Of all the companies showing off smart TVs at CES, the most intriguing comes from an unlikely source: Xperi.
If you’re not familiar with Xperi, you surely know the TiVo brand it owns. Last year, Xperi announced that it was building its own TiVo OS smart TV platform, and it will start showing up on televisions in Europe in the first half of 2023. The company demonstrated them in the United States for the first time at CES.
If you can shake any associations with TiVo’s DVR products—Xperi itself seldom talks about those anymore—TiVo’s TV software looks surprisingly useful.
Content over apps
Jared Newman / Foundry
TiVo’s smart TV home screen is largely focused on helping users figure out what to watch. It includes recommendations from different streaming sources, and users can add movies or shows to a watchlist for later viewing. For any given movie or show, you can see which streaming services offer it, and jump directly into the corresponding app to start watching.
TiVo also lets you control which sources appear on the home screen in the first place. That means you can hide recommendations from Disney+ or Amazon Prime, for example, if you don’t subscribe to those services.
Jared Newman / Foundry
For voice search, TiVo can handle detailed genre searches such as “animated movies from the 90s.” You can also narrow searches down with follow-ups such as “just the ones with Tom Hanks.”
Overall, the interface looks a lot like that of the TiVo Stream 4K, a cheap streaming dongle that Xperi launched a few years ago. While other platforms, including Google TV and Apple TV, have their own streaming guide features, TiVo feels more like a neutral party, with simple control over recommendation sources and no aggressive overselling of its own content.
Jared Newman / Foundry
Unlike the Stream 4K, however, TiVo OS is built around Linux. That’s supposed to make it more appealing to TV makers, as Xperi will allow them to share in the platform’s ad revenue and use their own branding on the home screen. Xperi says it has no plans to make its own TVs under the TiVo brand.
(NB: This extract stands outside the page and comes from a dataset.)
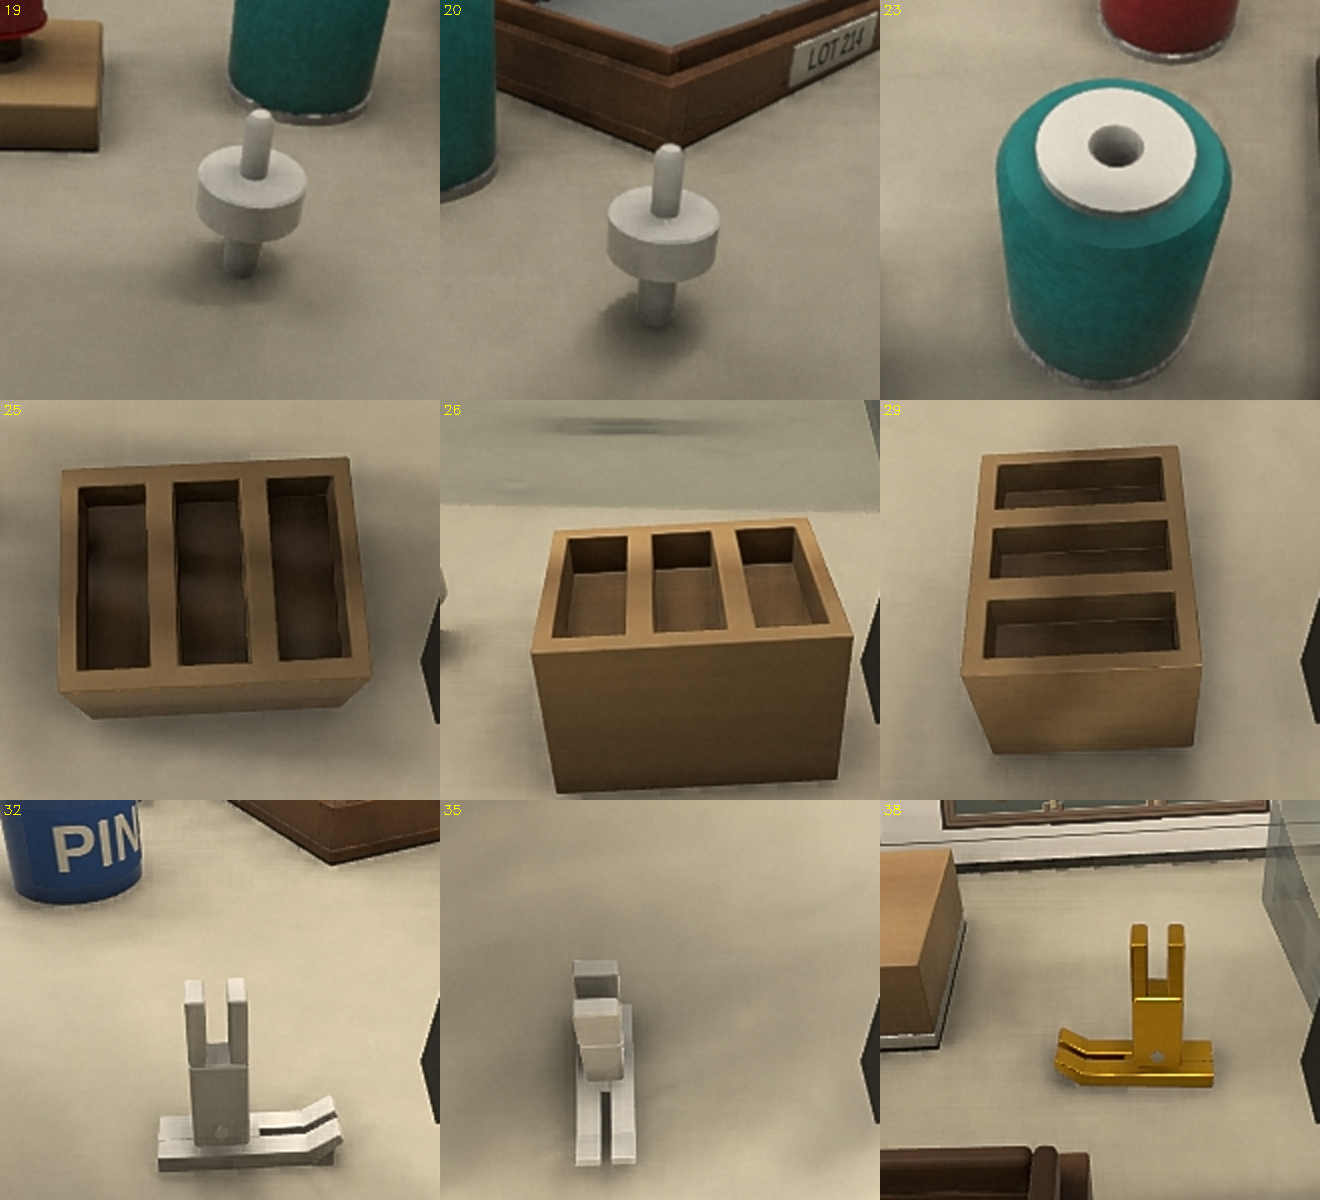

The only big question mark is app support. Unlike other major streaming platforms, TiVo smart TVs won’t offer an app store, and will instead come preloaded with major streaming sources. While Xperi is leaning on its acquisition of Vewd to bring more apps to the platform, the selection will likely be lacking compared to the likes of Roku, Apple TV, Fire TV, and Android TV.
Will TiVo TVs launch in the U.S.?
While TiVo hasn’t announced plans to bring its smart TV software to the United States, the company it wants to do so eventually.
To that end, Xperi is working with Amlogic to integrate TiVo OS in chipsets for the U.S. and European markets; for now, though, the company is focusing on Europe, with TVs coming from Vestel, Daewoo, Regal, Hitachi, Telefunken, and JVC, among others.
All of which means that it may be a while before you can actually buy a television with TiVo’s software. But the idea that you might someday want to doesn’t seem so far-fetched.